What Twitter and Facebook did was deny Trump access to their services because he, as Rep. Cheney so memorably put it, crossed the line.  He went beyond the pale.  He endangered the very government he was then representing.

As for Mr. Meadows' argument:  Facebook and Twitter and Google became large and powerful mostly by popular acclaim.  Facebook beat out MySpace simply because more people used one than the other.  Twitter the same; Google the same.  Is there an anti-trust problem here?  Perhaps; but it arises from the nature of the internet, from the need to be on one platform with everyone else who wants to be on that platform.  It's tricky to start a conversation on one phone carrier when someone else is on another phone carrier, if the two are not interconnected.  Cell phones finally dissolved the monopoly of "Ma Bell" (the court ordered break up of the Bell companies really didn't do consumers that much good); and that analogy shows up the problem of "breaking up" social media. Social media platforms don't "interconnect" the way telephones do.  Trump is free right now to start a new platform (follow the example of Mike Lindell!).  But the rest of us are just as free to ignore any such platform (follow the example of Mike Lindell!).  Is that something anti-trust law can correct?

I don't see how.*

This is all fodder for "fundraging," which is really what Meadows is on about.  Trump has declared his interest in running for POTUS in 2024; but he's also said he can't announce because then he's subject to election laws he'd just as soon ignore for as long as possible.  It's all about the grift.  
Trump sent that statement out via e-mail, not via his blog; because, you know, "cancelled." I'm disappointed he didn't say he'd been "cancelled."  I mean, he's completely lost the ability to get his lunatic ideas out: I especially like the idea that a bit of dicta from a now-dead Supreme Court Justice about election law has become a solid Constitutional directive written in black-and-white somewhere in the three articles of that document (does Trump even know the Constitution has three articles? Doubtful.).
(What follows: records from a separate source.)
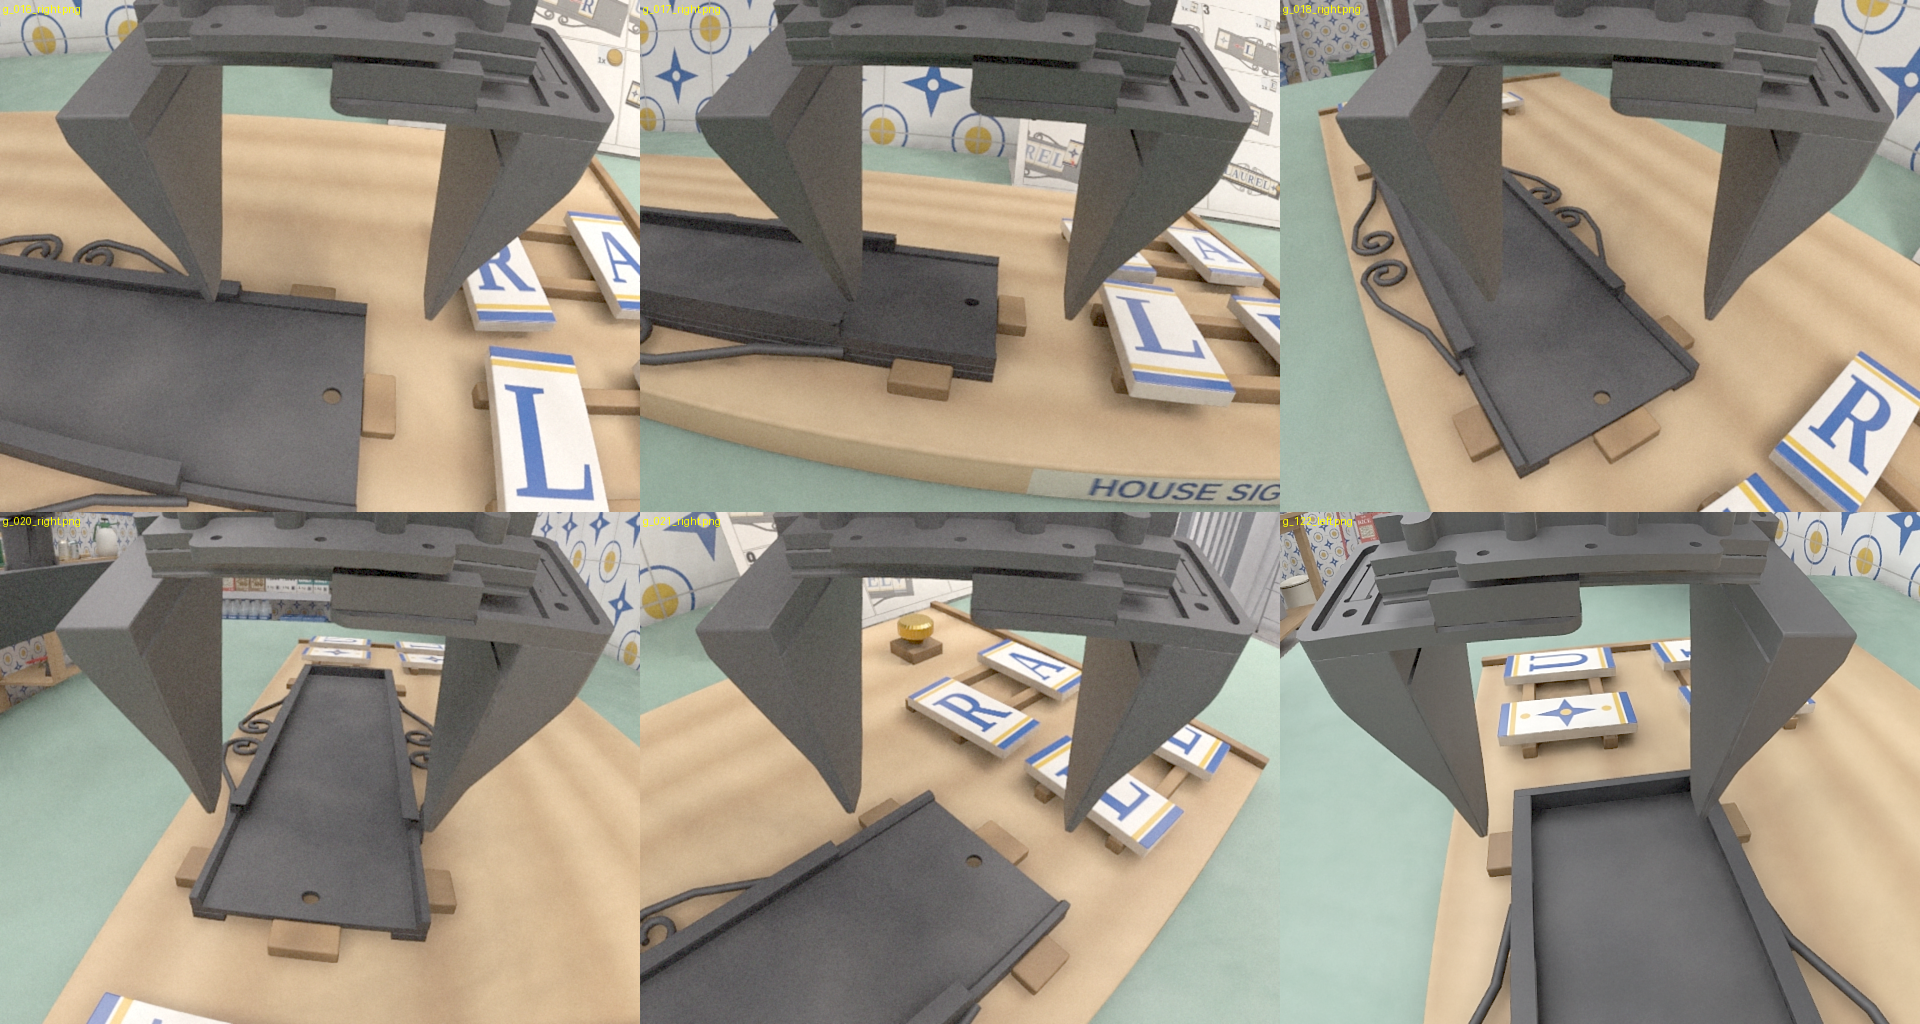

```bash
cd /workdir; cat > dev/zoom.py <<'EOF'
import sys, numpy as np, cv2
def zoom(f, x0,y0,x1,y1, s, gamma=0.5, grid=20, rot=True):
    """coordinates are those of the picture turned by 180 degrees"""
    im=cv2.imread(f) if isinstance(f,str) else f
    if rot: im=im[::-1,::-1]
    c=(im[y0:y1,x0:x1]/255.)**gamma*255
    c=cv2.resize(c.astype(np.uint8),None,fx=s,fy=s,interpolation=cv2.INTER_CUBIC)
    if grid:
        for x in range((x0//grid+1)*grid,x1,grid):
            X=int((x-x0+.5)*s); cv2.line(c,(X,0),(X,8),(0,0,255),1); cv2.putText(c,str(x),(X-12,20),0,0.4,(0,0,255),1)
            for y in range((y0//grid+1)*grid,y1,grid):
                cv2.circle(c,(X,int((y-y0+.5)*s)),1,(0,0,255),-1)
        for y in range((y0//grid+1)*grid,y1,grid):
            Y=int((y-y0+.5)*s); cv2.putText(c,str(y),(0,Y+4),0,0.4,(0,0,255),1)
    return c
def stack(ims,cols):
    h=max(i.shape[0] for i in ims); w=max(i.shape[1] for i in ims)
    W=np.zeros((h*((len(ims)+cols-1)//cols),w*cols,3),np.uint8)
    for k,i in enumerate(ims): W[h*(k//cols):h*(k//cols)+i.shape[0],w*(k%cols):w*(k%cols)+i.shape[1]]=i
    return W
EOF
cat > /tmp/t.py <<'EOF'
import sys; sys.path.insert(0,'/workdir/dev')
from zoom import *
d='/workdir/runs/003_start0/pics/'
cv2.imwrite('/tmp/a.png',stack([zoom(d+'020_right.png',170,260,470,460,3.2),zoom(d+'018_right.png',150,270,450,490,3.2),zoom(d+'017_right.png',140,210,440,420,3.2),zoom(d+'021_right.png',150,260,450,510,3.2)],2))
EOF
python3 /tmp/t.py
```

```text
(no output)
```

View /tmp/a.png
It's really too bad Trump doesn't enjoy "free speech" anymore.  We'll never know what he thinks.  Still, credit where credit is due.
Meanwhile, we're already at the "um, what...?" stage of this controversy: So, we should pick a multinational corporation as our sovereign, but we should pick the "right" one? Or we shouldn't pick such a sovereign at all? And Facebook is too powerful because it allows so many people to read stuff by Ben Shapiro, Fox News, Sean Hannity, and Dan Bongino? Or because it allows anybody to know anything about Rachel Maddow's show?

People trying to be clever on Twitter when they are not clever probably deserves its own Twitter thread.
Pointing and laughing are always in order.

*We could just nationalize Twitter and Google (You Tube) and Facebook and make them publicly controlled utilities that have to allow everybody on except people who commit crimes or post child pornography or advocate violating the law.  You know, like inciting sedition and insurrection against the government.

Oh, wait....

1 comment:

  1. I love how the Republican-fascists are all calling for nationalizing social disease, uh, media companies so they can spread their social illness of believing insane lies.